In a recent study, Capacity Interactive partnered with 48 arts organizations to better understand ticket buyers. They received 17,000 survey responses from recent patrons regarding media consumption habits, device preferences, and influences on purchasing. The purpose of the study: create marketing insights based on these responses.
For arts administrators who are seeking to reach newcomers, this study may not be the most useful resource.
Classical music audiences have been declining for decades. Our Loyalists are aging out (50% of CI’s survey respondents were over the age of 65) and we’re not replacing these Loyalists fast enough to sustain attendance. Alarmingly, more than 48% of the US population doesn't feel welcome in the classical music world.
Basing marketing strategy on responses from Insiders won’t uncover insights that will help us bring in Outsiders. (These respondents are Insiders who have so much affinity with an arts organization that they’re willing to spend the time to complete a survey—not an easy feat in today’s busy world.)
One of CI’s favorite findings was that the most influential source of information impacting ticket buyers’ purchasing decisions was content from the organization itself. Their conclusion: organizational content should be a major focus of your marketing strategy. This likely works for Insiders—but not for newcomers. Why?
First, since Outsiders aren’t following you on your social platforms, your content will only reach your Insiders. This doesn’t spur growth. And even if it does reach Outsiders, they won’t find it relevant—unless it is designed to show them how your offering is relevant to their life.
Second, research in the wider world shows that user-generated content is currently the most powerful tool at our disposal:
User-Generated Content typically gets 600-700% more engagement than branded content
97% of all online shoppers who have interacted with UGC are more likely to convert
93% of shoppers find user-generated content useful and rely on it when making a purchase decision
For 86% of millennials, UGC has become a key indicator of brand quality and trustworthiness
Context is Key
But more importantly, business theorists tell us that oceans of data, such as what social media platforms our customers are on, what devices they use, where they find out about our events, or where they consume their news and media, still doesn’t tell us why they buy.
Correlation does not equal causation. A survey cannot provide the rich context we need for decision making in both marketing and strategy. Without enough context around customer motivation—functional, social, and emotional—we simply cannot confidently predict or influence customer behavior.

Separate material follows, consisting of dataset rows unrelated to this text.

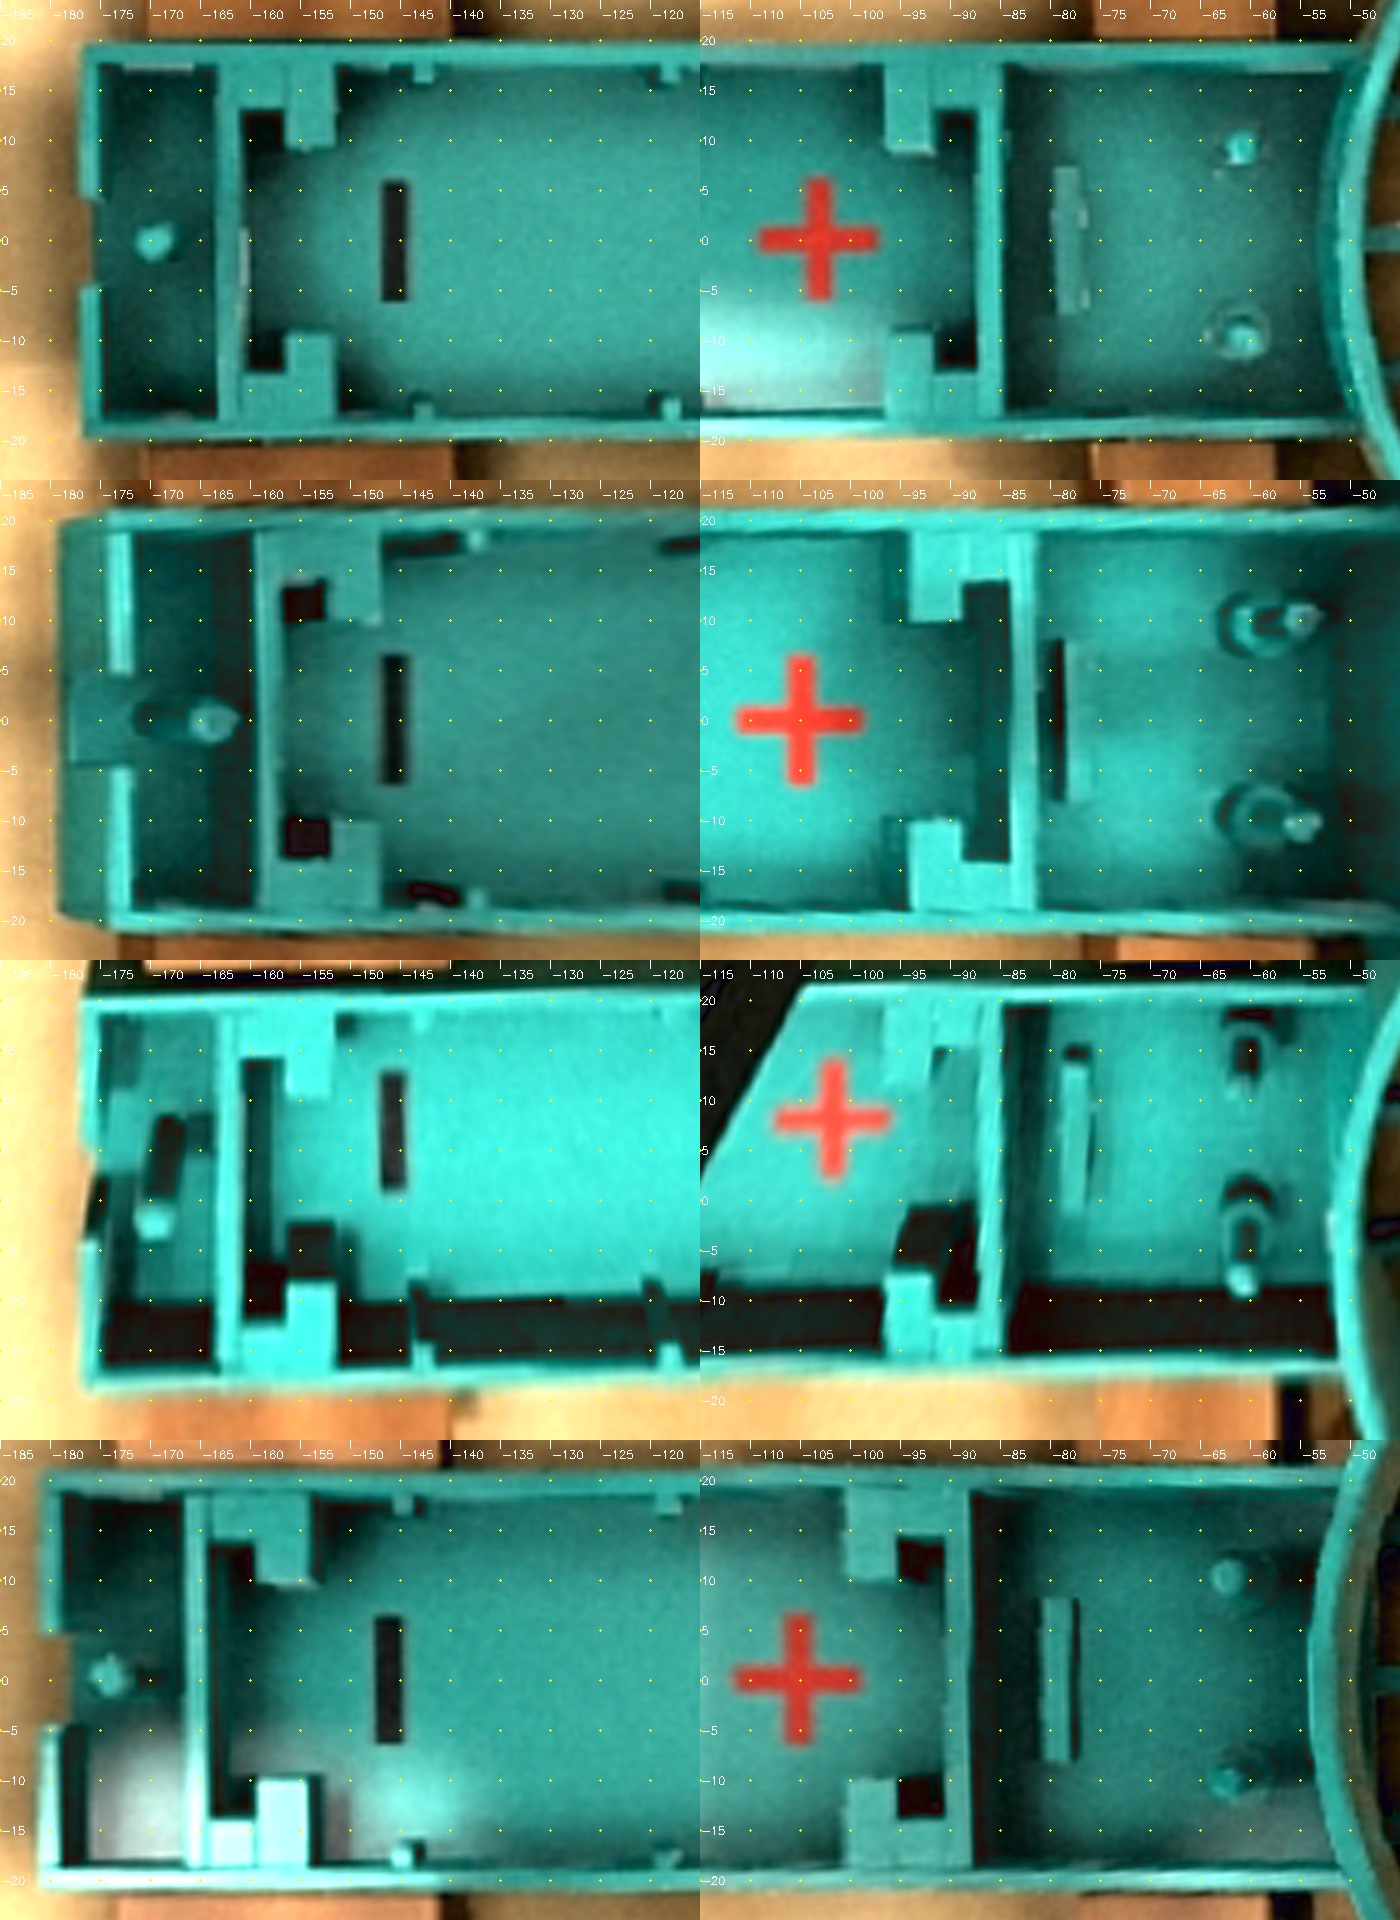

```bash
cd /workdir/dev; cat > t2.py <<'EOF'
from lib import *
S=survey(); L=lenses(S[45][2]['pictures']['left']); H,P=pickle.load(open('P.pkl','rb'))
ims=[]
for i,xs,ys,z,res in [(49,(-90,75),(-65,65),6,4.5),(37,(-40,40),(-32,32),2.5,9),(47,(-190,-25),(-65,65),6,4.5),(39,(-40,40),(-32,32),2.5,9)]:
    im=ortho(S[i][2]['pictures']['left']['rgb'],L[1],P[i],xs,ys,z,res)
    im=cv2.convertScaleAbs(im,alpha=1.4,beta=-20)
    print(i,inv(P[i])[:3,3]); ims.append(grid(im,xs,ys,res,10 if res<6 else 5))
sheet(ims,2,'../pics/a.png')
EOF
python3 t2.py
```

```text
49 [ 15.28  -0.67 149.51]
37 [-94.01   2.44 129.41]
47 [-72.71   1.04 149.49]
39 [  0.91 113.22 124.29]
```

The Jobs to Be Done methodology was developed to address this limitation, to help innovators create new products they could be confident would succeed. This confidence comes from deeply understanding the real life customer—their struggles, their anxieties, the path they take towards making a purchase—through comprehensive, one-on-one customer interviews.
Call it customer centricity to make it feel more accessible, but the Jobs to Be Done approach is so much more than that. It helps marketers powerfully connect to their target audiences with empathy and relevance—building a level of trust that data mining never will.
Embrace the Hate to Innovate
Perhaps even more important than understanding your Insiders is talking to your haters. Take it from Nintendo, Dollar Shave Club, and Aubrey Bergauer: It’s a conversation that’s worth its weight in gold. While your loyal audiences can be counted on to tell you what you want to hear, the haters will tell you what you need to hear. Unpacking why you failed to attract Outsiders is the only way to understand how to engage them in the future. Let’s get the Wallace Foundation to fund this as an audience-building initiative!
Smarter Not Harder
Arts administrators: It’s time to work smarter, not harder. I’m not saying do more; I’m saying start thinking differently. It’s no longer enough to think one season at a time, which results in a dangerously myopic view of our audiences. We need a paradigm shift.
The time to plan for the future of the classical music world is now.